Overview
The normal flow of deployment goes through stages. Depending on your environment, you may have more or fewer stages.
Development > Test > Production
Developer Workflow
During development and test you may find problems with the original SQL scripts that were packaged and deployed to test. A failed test might indicate a need to remove or replace changesets that were deployed to Test and make adjustments in the Development environment. These adjustments might require the developer to:
- Ignore a changeset - Abandon changeset in place and prevent it from being deployed further. If needed, you can recover it (unignore) later.
- Clean up a previously deployed changeset - Ignore deployed changeset, create changesets to clean up any changes that were created.
- Replace a previously deployed changeset - Replace the changes in a changeset with other changes. This usually implies running a cleanup first.
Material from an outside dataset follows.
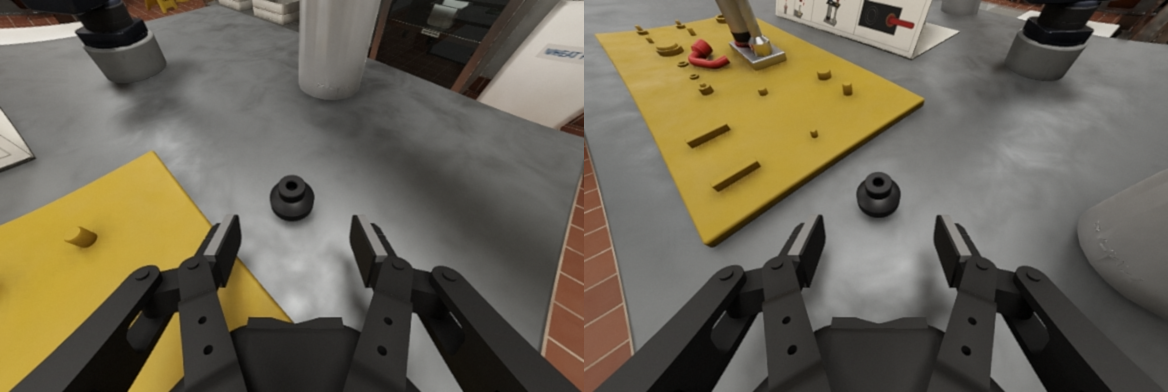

- Use versions with changesets - Deploy only the latest version of a changeset. This capability is intended for use with programmatic parts of the database (stored logic).
To enable this capabilty, new changeset attributes are added to all changesets generated from a SQL script.
Comparison to Rollback
The normal release workflow allows you to deploy and roll back changesets throughout a project pipeline. Rollbacks can be automatic for some changes or be performed by custom rollback scripts you supply. See /wiki/spaces/DDOC59/pages/795673649.
However, the development workflow is for making changes to the changesets (and other changesets they affect). When you use the -ignore, -cleanup, and -replace scripts, they mark the original changesets so that they are no longer deployed. Changes are anticipated at these stages in a pipeline. They are not expected in later stages.
See Rollback Script Handling for more information on how to work with existing rollback scripts in a development workflow.
Example: ignoring a deployed changeset.
To signal a change, you create a special file using the same base name as the original SQL script, apply a suffix (for example, -ignore), and place it in the same directory where you placed the original file.
invoice_columns.sql
invoice_columns-ignore.sql
When invoice_columns-ignore.sql
is processed, the ignore
attribute is set on all of the original changesets produced by invoice_columns.sql
. The changesets are no longer deployed.
Do not use more than one suffix when working in a development workflow (-ignore, -unignore, -replace, -cleanup, -rollback). For example, when you update a myscript-rollback
file, you update it in place. Do not create a myscript-rollback-replace
script. It causes an error during packaging.
When creating a new workflow file it is important to maintain file name casing that is consistent with the original file. MYSCRIPT-ignore.sql will not match myscript.sql.